Supervisor Robert Karcher said Friday board members will discuss the survey then go over some resolutions at the meeting. The proposed 380 megawatt Alle-Catt Wind Farm would have 24 wind turbines in Farmersville up to 585 feet tall from tip to ground.
Karcher said the town plans to complete and resubmit an environmental assessment form for the proposed town wind turbine law to the Cattaraugus County Planning Board for its review when considering whether to address the wind law.
Farmersville’s wind law was rejected by the county planning board last summer as incomplete. The environmental form was only partially filled out, an attorney for Farmersville residents opposed to the wind farm pointed out.
That sparked the planning board to ask the Town of Freedom to rescind its new wind law, which was approved by the planning board without the same environmental assessment.
Town board members have to review the many letters received since a public hearing on the wind law in October, Karcher said. Large binders with copies of the letters will be given to the town board.
Karcher does not see the town board voting on the wind law before its January meeting at the earliest.
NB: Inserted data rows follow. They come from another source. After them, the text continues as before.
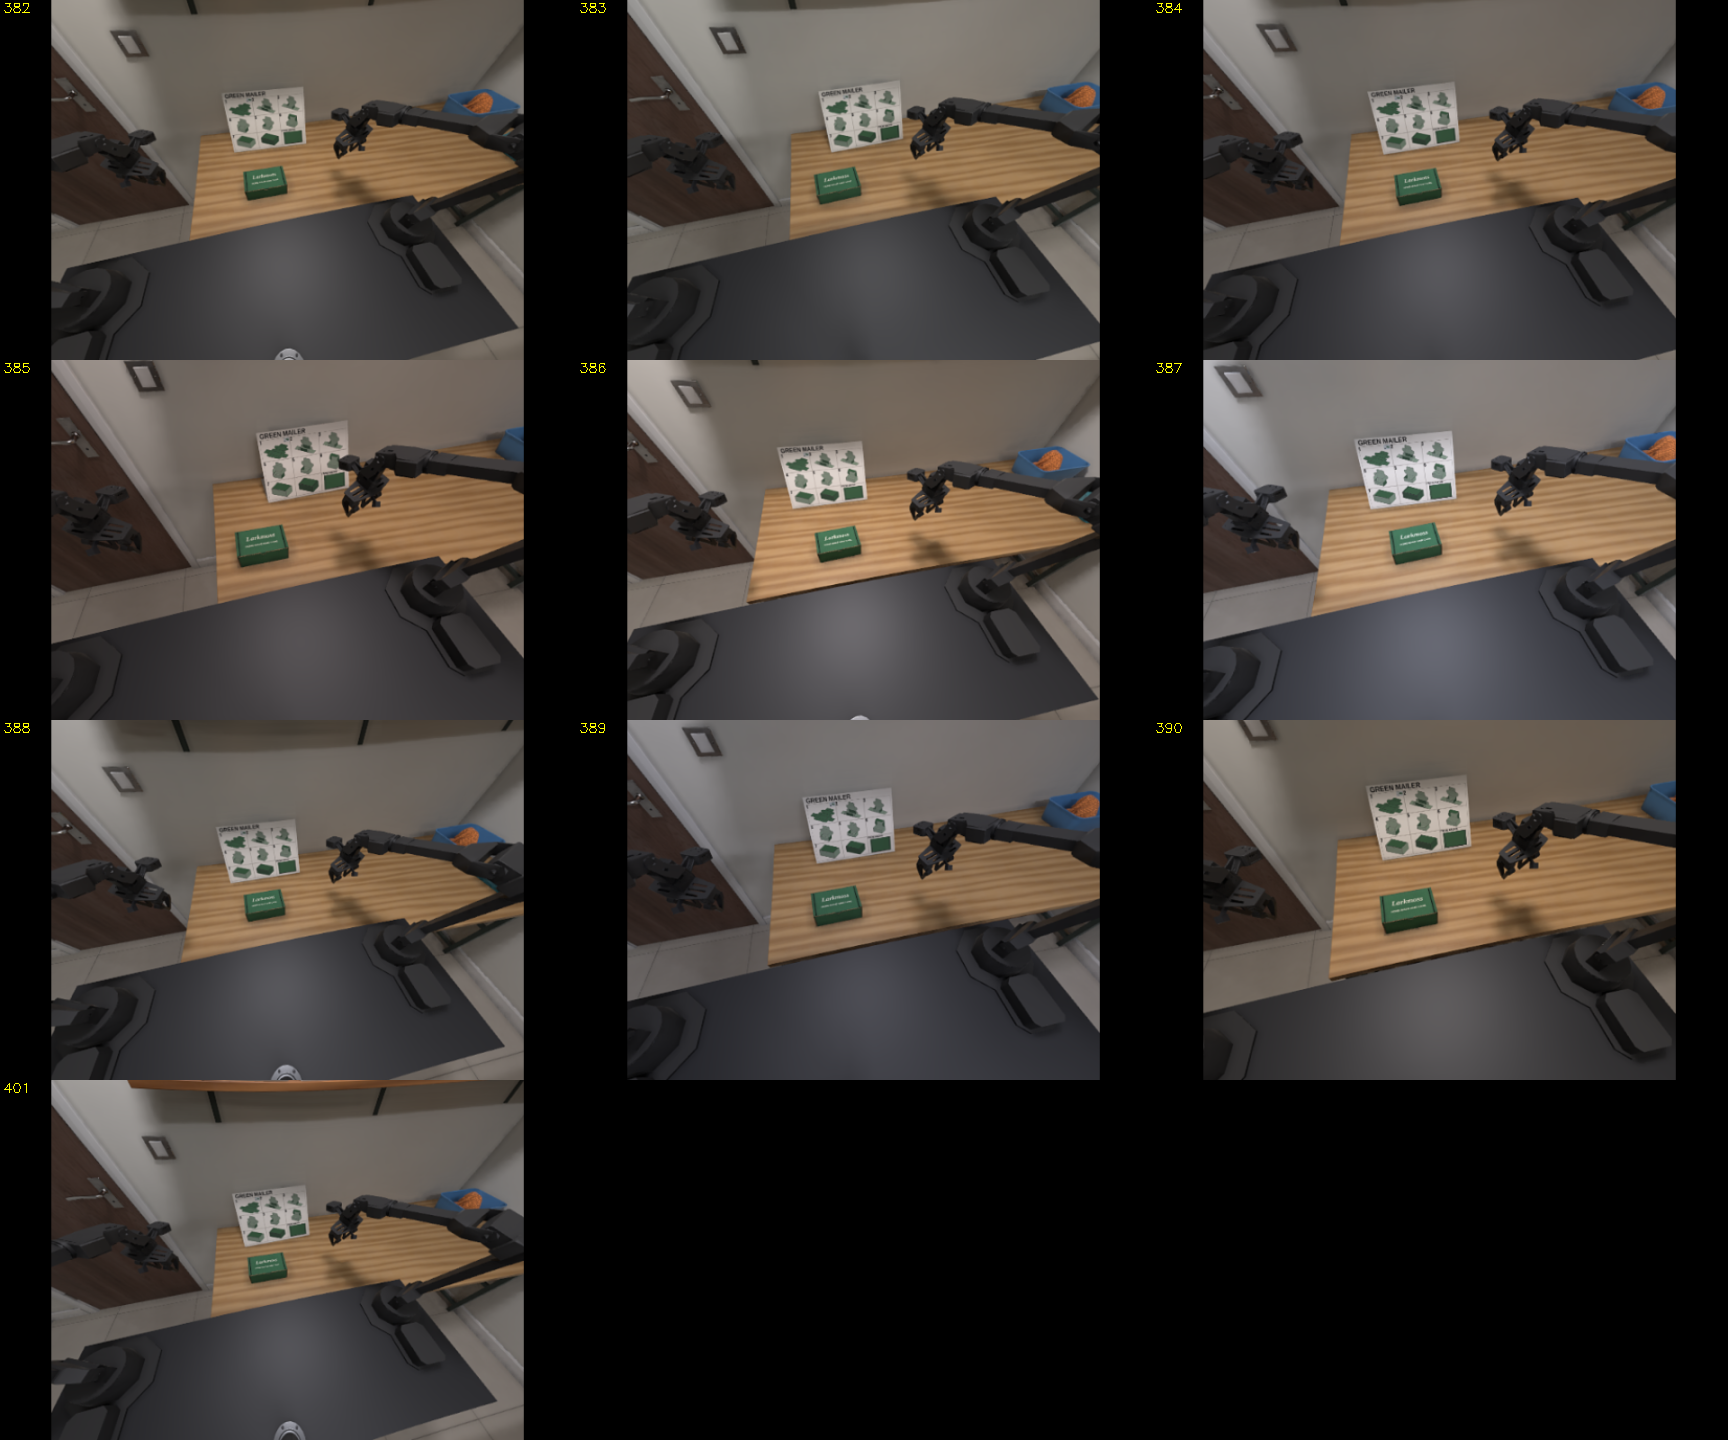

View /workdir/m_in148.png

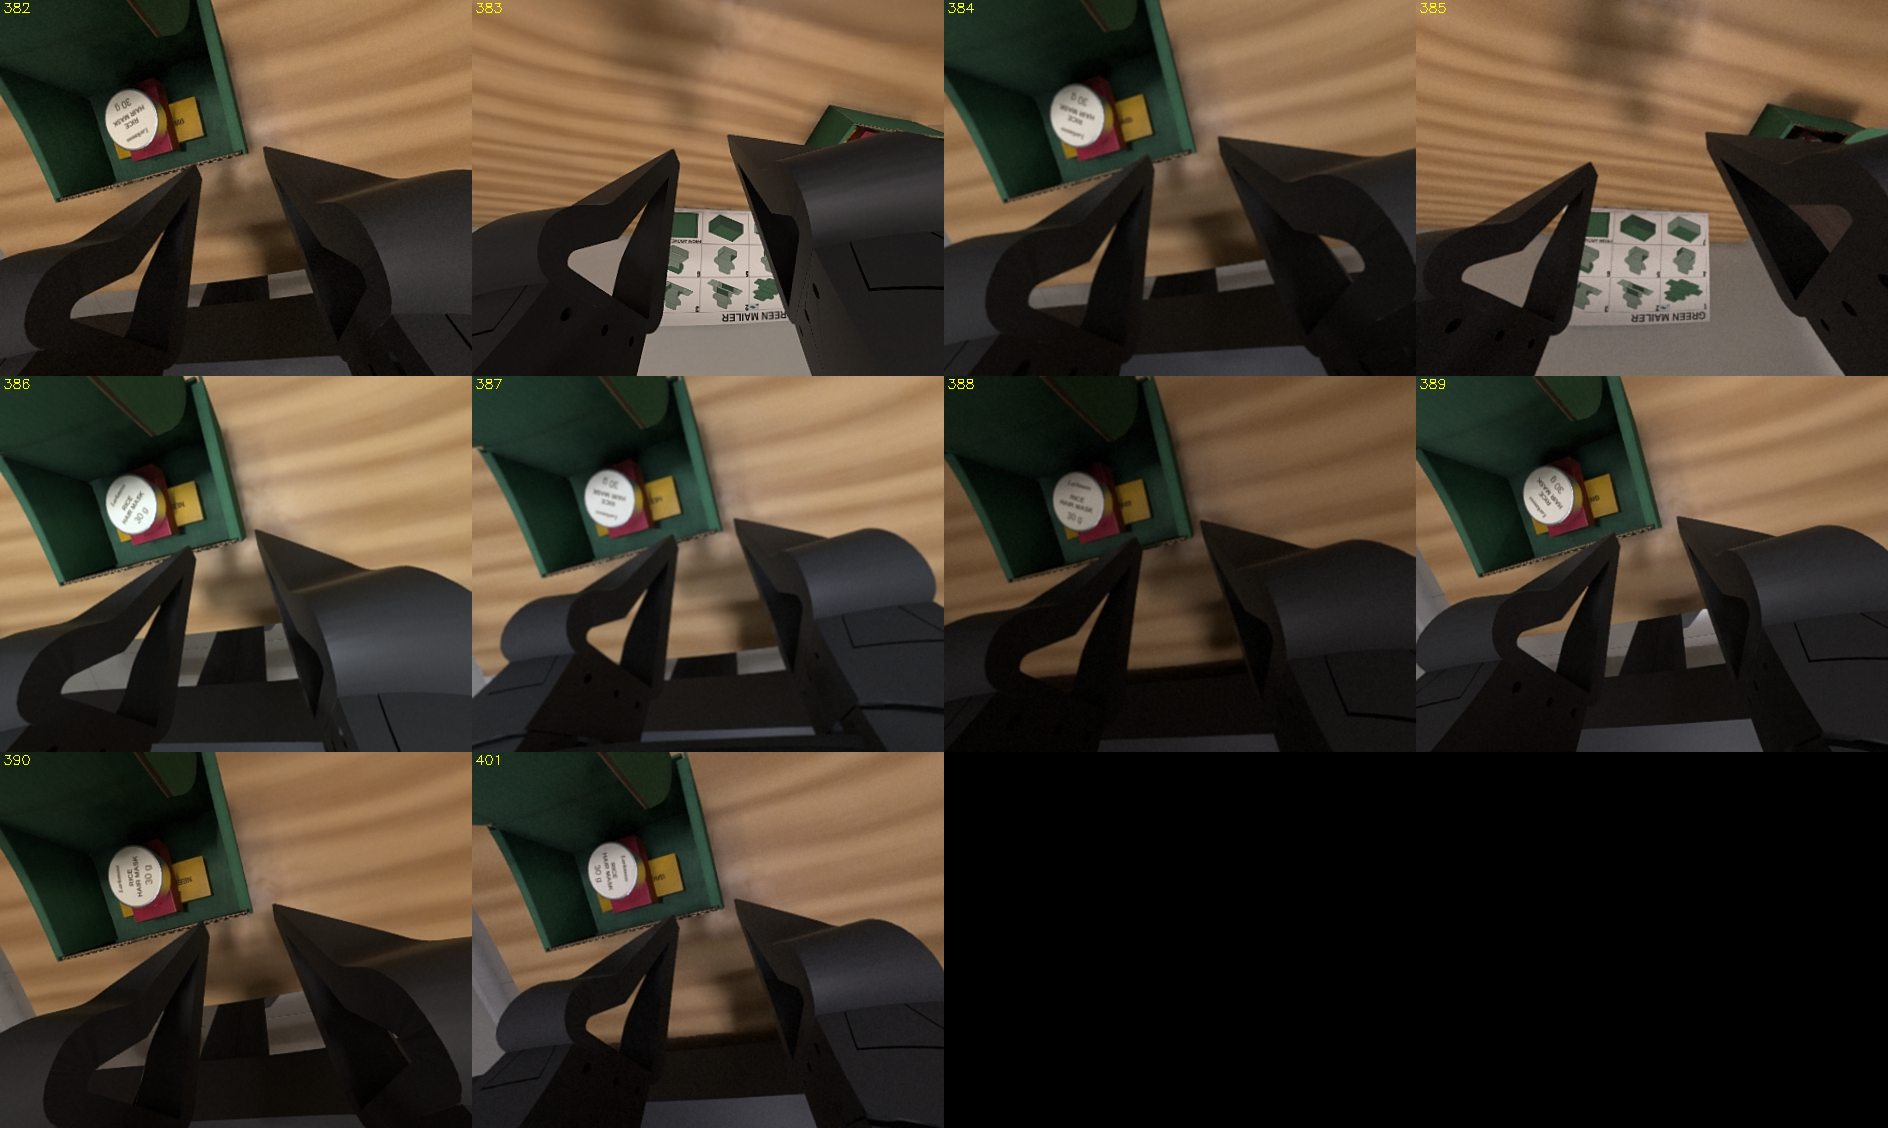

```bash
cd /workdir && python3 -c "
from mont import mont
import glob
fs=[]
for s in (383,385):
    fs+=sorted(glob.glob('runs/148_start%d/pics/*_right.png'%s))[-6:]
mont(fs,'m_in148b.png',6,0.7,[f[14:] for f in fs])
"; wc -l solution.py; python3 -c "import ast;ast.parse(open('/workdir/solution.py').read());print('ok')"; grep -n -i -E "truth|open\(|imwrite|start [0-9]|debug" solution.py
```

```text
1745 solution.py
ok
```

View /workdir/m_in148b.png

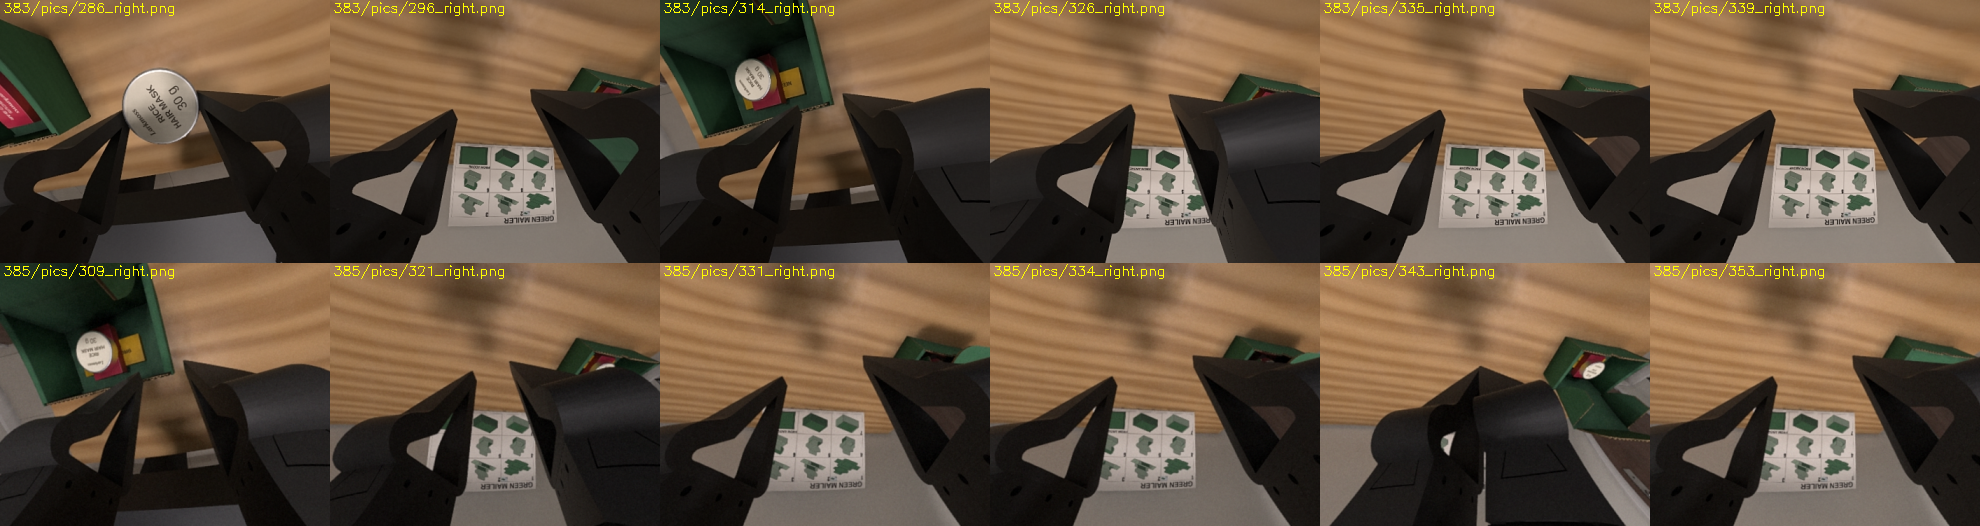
He noted earlier projections of when the board would vote on the law have come and gone.
Karcher also said a news article last month on municipal officials in Cattaraugus and Allegany counties with apparent conflicts listed Farmersville Town Board member Richard Zink. Karcher said Zink’s parents who have leases with Invenergy live in Freedom, not Centerville. Karcher said at the time he did not consider that a conflict.
Ginger Schroder, an attorney for Farmersville United, a group generally opposed to the wind turbines without greater setbacks and noise levels, said, “We called for a poll a long time ago. What they are asking doesn’t make sense.”
Schroder said the town board appears to be leaning toward giving the owner of each parcel in the town a vote, not just letting each resident cast one vote.
Residents have made their feelings known during two public hearings, where they “packed the house” at the Farmersville firehall, Schroder said. Few people without wind turbines proposed for their properties or rights of way for underground power lines have voiced support for the project, she said.
“What they should be asking in the survey is what safety measures shall we put in place?” Schroder said.
Greater setbacks wouldn’t increase safety, according to officials at Invenergy, the Alle-Catt Wind Farm developer. It will decrease the number of wind turbines in the town and Farmersville’s revenue, which is estimated at $360,000 between host community fees and payments in lieu of taxes.
Invenergy officials emphasize municipal and landowner payments plus payroll at around $7 million a year across the five towns in three counties.
Besides Farmersville and Freedom in Cattaraugus County, the towns of Centerville and Rushford in Allegany County are included and the town of Arcade in Wyoming County.
Schroder said she was glad to hear Farmersville planned to complete parts 2 and 3 on the environmental assessment form for the county planning board.
The town board won’t be able to complete parts 2 and 3 without concluding that the project is environmentally significant, she said. That will trigger more studies.